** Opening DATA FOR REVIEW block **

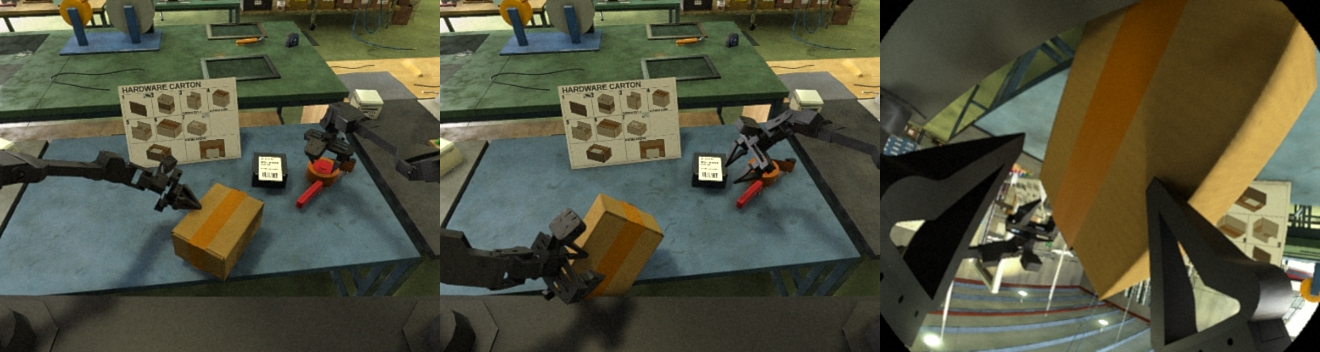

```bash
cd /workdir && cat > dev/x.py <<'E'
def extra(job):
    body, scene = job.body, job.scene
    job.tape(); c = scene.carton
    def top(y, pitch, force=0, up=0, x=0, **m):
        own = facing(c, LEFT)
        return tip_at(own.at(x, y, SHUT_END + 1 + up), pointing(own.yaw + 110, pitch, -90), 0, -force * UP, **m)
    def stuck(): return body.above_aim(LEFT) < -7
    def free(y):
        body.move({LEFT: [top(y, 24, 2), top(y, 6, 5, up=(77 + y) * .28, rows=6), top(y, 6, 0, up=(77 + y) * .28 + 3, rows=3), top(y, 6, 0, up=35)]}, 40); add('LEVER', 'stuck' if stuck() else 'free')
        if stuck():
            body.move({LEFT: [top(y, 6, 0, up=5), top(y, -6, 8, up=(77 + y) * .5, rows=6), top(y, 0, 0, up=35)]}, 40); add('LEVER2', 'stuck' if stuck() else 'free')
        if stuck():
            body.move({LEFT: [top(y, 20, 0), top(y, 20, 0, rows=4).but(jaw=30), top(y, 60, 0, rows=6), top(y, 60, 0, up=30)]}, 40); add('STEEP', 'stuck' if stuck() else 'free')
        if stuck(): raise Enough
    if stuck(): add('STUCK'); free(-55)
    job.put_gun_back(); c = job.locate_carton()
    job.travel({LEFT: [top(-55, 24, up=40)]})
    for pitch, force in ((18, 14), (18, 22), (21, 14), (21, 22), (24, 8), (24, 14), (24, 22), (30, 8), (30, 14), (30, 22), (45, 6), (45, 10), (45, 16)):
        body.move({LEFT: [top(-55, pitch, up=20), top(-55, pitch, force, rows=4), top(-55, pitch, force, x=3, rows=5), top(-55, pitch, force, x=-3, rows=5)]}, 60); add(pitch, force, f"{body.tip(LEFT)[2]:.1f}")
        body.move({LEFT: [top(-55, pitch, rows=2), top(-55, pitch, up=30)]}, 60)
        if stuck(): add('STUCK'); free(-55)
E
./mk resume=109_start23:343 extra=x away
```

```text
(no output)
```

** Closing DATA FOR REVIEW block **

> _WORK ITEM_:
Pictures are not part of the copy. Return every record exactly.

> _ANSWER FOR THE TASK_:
```bash
cd /workdir && cat > dev/x.py <<'E'
def extra(job):
    body, scene = job.body, job.scene
    job.tape(); c = scene.carton
    def top(y, pitch, force=0, up=0, x=0, **m):
        own = facing(c, LEFT)
        return tip_at(own.at(x, y, SHUT_END + 1 + up), pointing(own.yaw + 110, pitch, -90), 0, -force * UP, **m)
    def stuck(): return body.above_aim(LEFT) < -7
    def free(y):
        body.move({LEFT: [top(y, 24, 2), top(y, 6, 5, up=(77 + y) * .28, rows=6), top(y, 6, 0, up=(77 + y) * .28 + 3, rows=3), top(y, 6, 0, up=35)]}, 40); add('LEVER', 'stuck' if stuck() else 'free')
        if stuck():
            body.move({LEFT: [top(y, 6, 0, up=5), top(y, -6, 8, up=(77 + y) * .5, rows=6), top(y, 0, 0, up=35)]}, 40); add('LEVER2', 'stuck' if stuck() else 'free')
        if stuck():
            body.move({LEFT: [top(y, 20, 0), top(y, 20, 0, rows=4).but(jaw=30), top(y, 60, 0, rows=6), top(y, 60, 0, up=30)]}, 40); add('STEEP', 'stuck' if stuck() else 'free')
        if stuck(): raise Enough
    if stuck(): add('STUCK'); free(-55)
    job.put_gun_back(); c = job.locate_carton()
    job.travel({LEFT: [top(-55, 24, up=40)]})
    for pitch, force in ((18, 14), (18, 22), (21, 14), (21, 22), (24, 8), (24, 14), (24, 22), (30, 8), (30, 14), (30, 22), (45, 6), (45, 10), (45, 16)):
        body.move({LEFT: [top(-55, pitch, up=20), top(-55, pitch, force, rows=4), top(-55, pitch, force, x=3, rows=5), top(-55, pitch, force, x=-3, rows=5)]}, 60); add(pitch, force, f"{body.tip(LEFT)[2]:.1f}")
        body.move({LEFT: [top(-55, pitch, rows=2), top(-55, pitch, up=30)]}, 60)
        if stuck(): add('STUCK'); free(-55)
E
./mk resume=109_start23:343 extra=x away
```

```text
(no output)
```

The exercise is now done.